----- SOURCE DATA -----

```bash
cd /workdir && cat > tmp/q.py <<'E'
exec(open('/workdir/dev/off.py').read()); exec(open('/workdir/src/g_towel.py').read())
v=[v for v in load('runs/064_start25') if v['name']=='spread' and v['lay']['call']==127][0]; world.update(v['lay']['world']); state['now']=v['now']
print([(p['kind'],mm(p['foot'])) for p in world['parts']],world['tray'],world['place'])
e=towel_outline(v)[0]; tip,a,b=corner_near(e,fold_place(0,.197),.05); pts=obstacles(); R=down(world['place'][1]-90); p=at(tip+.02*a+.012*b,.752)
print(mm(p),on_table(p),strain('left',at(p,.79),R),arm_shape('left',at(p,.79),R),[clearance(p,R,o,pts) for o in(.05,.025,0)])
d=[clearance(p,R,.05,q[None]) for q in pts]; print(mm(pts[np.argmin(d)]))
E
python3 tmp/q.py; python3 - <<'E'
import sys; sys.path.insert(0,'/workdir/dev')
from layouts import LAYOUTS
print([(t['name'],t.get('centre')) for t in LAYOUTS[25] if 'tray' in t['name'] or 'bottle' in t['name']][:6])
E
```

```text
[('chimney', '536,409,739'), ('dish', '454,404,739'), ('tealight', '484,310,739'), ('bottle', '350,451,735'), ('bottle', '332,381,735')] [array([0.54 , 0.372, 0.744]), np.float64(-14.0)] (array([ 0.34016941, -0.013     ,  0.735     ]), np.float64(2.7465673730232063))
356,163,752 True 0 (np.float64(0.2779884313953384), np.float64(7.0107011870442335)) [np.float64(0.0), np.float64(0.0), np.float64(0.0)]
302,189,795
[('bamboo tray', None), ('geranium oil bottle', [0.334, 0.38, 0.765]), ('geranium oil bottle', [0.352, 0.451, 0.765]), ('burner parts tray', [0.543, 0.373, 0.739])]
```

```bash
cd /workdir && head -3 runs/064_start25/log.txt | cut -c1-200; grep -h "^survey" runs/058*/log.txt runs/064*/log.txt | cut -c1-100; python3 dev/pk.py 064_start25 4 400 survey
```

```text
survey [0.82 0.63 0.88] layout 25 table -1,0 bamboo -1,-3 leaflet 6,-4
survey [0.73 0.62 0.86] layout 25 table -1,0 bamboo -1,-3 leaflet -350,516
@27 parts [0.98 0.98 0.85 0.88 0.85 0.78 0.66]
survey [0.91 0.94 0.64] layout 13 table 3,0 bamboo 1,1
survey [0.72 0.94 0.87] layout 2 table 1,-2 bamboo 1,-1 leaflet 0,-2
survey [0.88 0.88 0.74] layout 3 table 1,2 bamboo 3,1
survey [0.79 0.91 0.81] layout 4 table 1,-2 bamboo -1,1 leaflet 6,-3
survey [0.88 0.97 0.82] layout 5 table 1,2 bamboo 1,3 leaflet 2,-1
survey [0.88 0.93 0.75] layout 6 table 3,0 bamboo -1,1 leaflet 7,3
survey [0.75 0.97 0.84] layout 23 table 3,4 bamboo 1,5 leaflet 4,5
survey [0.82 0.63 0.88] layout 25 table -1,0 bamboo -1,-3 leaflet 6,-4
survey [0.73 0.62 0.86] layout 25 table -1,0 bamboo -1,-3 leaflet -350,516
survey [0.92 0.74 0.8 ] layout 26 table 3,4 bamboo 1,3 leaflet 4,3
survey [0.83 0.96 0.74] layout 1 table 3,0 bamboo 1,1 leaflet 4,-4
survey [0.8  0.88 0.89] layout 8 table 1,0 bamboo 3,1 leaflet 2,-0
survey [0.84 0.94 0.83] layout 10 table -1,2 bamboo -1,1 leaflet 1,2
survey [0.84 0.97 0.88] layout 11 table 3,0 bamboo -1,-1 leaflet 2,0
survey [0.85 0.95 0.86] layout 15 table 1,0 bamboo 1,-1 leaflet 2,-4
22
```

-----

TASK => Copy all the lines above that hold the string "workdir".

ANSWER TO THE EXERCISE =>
cd /workdir && cat > tmp/q.py <<'E'
exec(open('/workdir/dev/off.py').read()); exec(open('/workdir/src/g_towel.py').read())
import sys; sys.path.insert(0,'/workdir/dev')
cd /workdir && head -3 runs/064_start25/log.txt | cut -c1-200; grep -h "^survey" runs/058*/log.txt runs/064*/log.txt | cut -c1-100; python3 dev/pk.py 064_start25 4 400 survey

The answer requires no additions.